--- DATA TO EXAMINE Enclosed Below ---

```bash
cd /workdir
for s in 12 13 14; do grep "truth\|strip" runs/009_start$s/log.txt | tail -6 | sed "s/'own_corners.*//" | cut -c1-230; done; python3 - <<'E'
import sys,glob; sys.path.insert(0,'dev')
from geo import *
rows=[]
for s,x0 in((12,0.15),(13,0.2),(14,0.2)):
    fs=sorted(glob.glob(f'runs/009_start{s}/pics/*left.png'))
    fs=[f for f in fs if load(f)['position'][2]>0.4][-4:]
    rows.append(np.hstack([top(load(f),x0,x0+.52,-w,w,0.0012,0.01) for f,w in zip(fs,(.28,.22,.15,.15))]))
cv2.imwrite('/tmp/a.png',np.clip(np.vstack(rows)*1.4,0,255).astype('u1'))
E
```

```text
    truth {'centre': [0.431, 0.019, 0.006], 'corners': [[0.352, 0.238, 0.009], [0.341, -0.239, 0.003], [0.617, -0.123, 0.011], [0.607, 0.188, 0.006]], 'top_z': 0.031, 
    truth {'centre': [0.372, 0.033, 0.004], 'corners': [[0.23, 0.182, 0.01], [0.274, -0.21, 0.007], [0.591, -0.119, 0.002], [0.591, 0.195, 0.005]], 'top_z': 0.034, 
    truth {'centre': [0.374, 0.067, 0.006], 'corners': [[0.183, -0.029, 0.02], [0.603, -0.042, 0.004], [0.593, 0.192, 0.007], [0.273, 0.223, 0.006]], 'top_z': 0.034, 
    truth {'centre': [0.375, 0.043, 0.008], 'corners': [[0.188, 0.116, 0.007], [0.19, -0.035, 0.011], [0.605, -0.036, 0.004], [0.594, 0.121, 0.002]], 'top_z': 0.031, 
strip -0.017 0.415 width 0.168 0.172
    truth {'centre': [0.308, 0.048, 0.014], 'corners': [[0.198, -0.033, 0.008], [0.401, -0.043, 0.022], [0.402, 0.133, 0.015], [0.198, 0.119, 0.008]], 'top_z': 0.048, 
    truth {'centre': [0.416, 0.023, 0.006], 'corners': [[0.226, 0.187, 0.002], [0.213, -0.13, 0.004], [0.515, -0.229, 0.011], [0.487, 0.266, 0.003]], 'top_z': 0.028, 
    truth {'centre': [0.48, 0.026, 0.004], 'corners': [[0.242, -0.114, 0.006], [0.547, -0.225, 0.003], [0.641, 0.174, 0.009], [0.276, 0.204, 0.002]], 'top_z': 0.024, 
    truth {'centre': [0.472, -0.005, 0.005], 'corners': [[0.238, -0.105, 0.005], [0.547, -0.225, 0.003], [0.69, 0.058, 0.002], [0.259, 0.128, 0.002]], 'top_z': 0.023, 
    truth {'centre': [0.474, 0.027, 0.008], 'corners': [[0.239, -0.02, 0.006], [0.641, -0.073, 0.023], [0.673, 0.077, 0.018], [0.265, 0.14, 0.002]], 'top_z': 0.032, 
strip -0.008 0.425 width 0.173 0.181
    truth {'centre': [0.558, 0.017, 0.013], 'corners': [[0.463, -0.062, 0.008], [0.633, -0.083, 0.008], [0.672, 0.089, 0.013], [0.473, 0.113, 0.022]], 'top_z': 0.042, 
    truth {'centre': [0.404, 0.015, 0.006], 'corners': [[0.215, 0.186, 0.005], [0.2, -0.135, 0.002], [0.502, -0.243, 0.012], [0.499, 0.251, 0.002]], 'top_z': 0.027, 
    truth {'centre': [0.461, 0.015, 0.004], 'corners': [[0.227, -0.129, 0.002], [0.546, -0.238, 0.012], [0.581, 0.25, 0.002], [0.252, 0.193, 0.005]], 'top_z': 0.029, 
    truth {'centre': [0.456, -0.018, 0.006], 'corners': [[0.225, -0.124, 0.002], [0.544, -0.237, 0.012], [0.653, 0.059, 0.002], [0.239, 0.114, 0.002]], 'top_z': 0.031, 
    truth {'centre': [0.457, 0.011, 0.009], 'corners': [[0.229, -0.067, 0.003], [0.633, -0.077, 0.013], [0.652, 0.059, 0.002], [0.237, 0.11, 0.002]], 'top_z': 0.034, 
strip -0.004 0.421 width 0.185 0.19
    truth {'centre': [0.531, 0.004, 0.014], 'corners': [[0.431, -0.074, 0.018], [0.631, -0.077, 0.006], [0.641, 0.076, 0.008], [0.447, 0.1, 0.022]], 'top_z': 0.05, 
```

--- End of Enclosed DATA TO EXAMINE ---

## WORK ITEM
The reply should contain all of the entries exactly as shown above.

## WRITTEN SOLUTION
```bash
cd /workdir
for s in 12 13 14; do grep "truth\|strip" runs/009_start$s/log.txt | tail -6 | sed "s/'own_corners.*//" | cut -c1-230; done; python3 - <<'E'
import sys,glob; sys.path.insert(0,'dev')
from geo import *
rows=[]
for s,x0 in((12,0.15),(13,0.2),(14,0.2)):
    fs=sorted(glob.glob(f'runs/009_start{s}/pics/*left.png'))
    fs=[f for f in fs if load(f)['position'][2]>0.4][-4:]
    rows.append(np.hstack([top(load(f),x0,x0+.52,-w,w,0.0012,0.01) for f,w in zip(fs,(.28,.22,.15,.15))]))
cv2.imwrite('/tmp/a.png',np.clip(np.vstack(rows)*1.4,0,255).astype('u1'))
E
```

```text
    truth {'centre': [0.431, 0.019, 0.006], 'corners': [[0.352, 0.238, 0.009], [0.341, -0.239, 0.003], [0.617, -0.123, 0.011], [0.607, 0.188, 0.006]], 'top_z': 0.031, 
    truth {'centre': [0.372, 0.033, 0.004], 'corners': [[0.23, 0.182, 0.01], [0.274, -0.21, 0.007], [0.591, -0.119, 0.002], [0.591, 0.195, 0.005]], 'top_z': 0.034, 
    truth {'centre': [0.374, 0.067, 0.006], 'corners': [[0.183, -0.029, 0.02], [0.603, -0.042, 0.004], [0.593, 0.192, 0.007], [0.273, 0.223, 0.006]], 'top_z': 0.034, 
    truth {'centre': [0.375, 0.043, 0.008], 'corners': [[0.188, 0.116, 0.007], [0.19, -0.035, 0.011], [0.605, -0.036, 0.004], [0.594, 0.121, 0.002]], 'top_z': 0.031, 
strip -0.017 0.415 width 0.168 0.172
    truth {'centre': [0.308, 0.048, 0.014], 'corners': [[0.198, -0.033, 0.008], [0.401, -0.043, 0.022], [0.402, 0.133, 0.015], [0.198, 0.119, 0.008]], 'top_z': 0.048, 
    truth {'centre': [0.416, 0.023, 0.006], 'corners': [[0.226, 0.187, 0.002], [0.213, -0.13, 0.004], [0.515, -0.229, 0.011], [0.487, 0.266, 0.003]], 'top_z': 0.028, 
    truth {'centre': [0.48, 0.026, 0.004], 'corners': [[0.242, -0.114, 0.006], [0.547, -0.225, 0.003], [0.641, 0.174, 0.009], [0.276, 0.204, 0.002]], 'top_z': 0.024, 
    truth {'centre': [0.472, -0.005, 0.005], 'corners': [[0.238, -0.105, 0.005], [0.547, -0.225, 0.003], [0.69, 0.058, 0.002], [0.259, 0.128, 0.002]], 'top_z': 0.023, 
    truth {'centre': [0.474, 0.027, 0.008], 'corners': [[0.239, -0.02, 0.006], [0.641, -0.073, 0.023], [0.673, 0.077, 0.018], [0.265, 0.14, 0.002]], 'top_z': 0.032, 
strip -0.008 0.425 width 0.173 0.181
    truth {'centre': [0.558, 0.017, 0.013], 'corners': [[0.463, -0.062, 0.008], [0.633, -0.083, 0.008], [0.672, 0.089, 0.013], [0.473, 0.113, 0.022]], 'top_z': 0.042, 
    truth {'centre': [0.404, 0.015, 0.006], 'corners': [[0.215, 0.186, 0.005], [0.2, -0.135, 0.002], [0.502, -0.243, 0.012], [0.499, 0.251, 0.002]], 'top_z': 0.027, 
    truth {'centre': [0.461, 0.015, 0.004], 'corners': [[0.227, -0.129, 0.002], [0.546, -0.238, 0.012], [0.581, 0.25, 0.002], [0.252, 0.193, 0.005]], 'top_z': 0.029, 
    truth {'centre': [0.456, -0.018, 0.006], 'corners': [[0.225, -0.124, 0.002], [0.544, -0.237, 0.012], [0.653, 0.059, 0.002], [0.239, 0.114, 0.002]], 'top_z': 0.031, 
    truth {'centre': [0.457, 0.011, 0.009], 'corners': [[0.229, -0.067, 0.003], [0.633, -0.077, 0.013], [0.652, 0.059, 0.002], [0.237, 0.11, 0.002]], 'top_z': 0.034, 
strip -0.004 0.421 width 0.185 0.19
    truth {'centre': [0.531, 0.004, 0.014], 'corners': [[0.431, -0.074, 0.018], [0.631, -0.077, 0.006], [0.641, 0.076, 0.008], [0.447, 0.1, 0.022]], 'top_z': 0.05, 
```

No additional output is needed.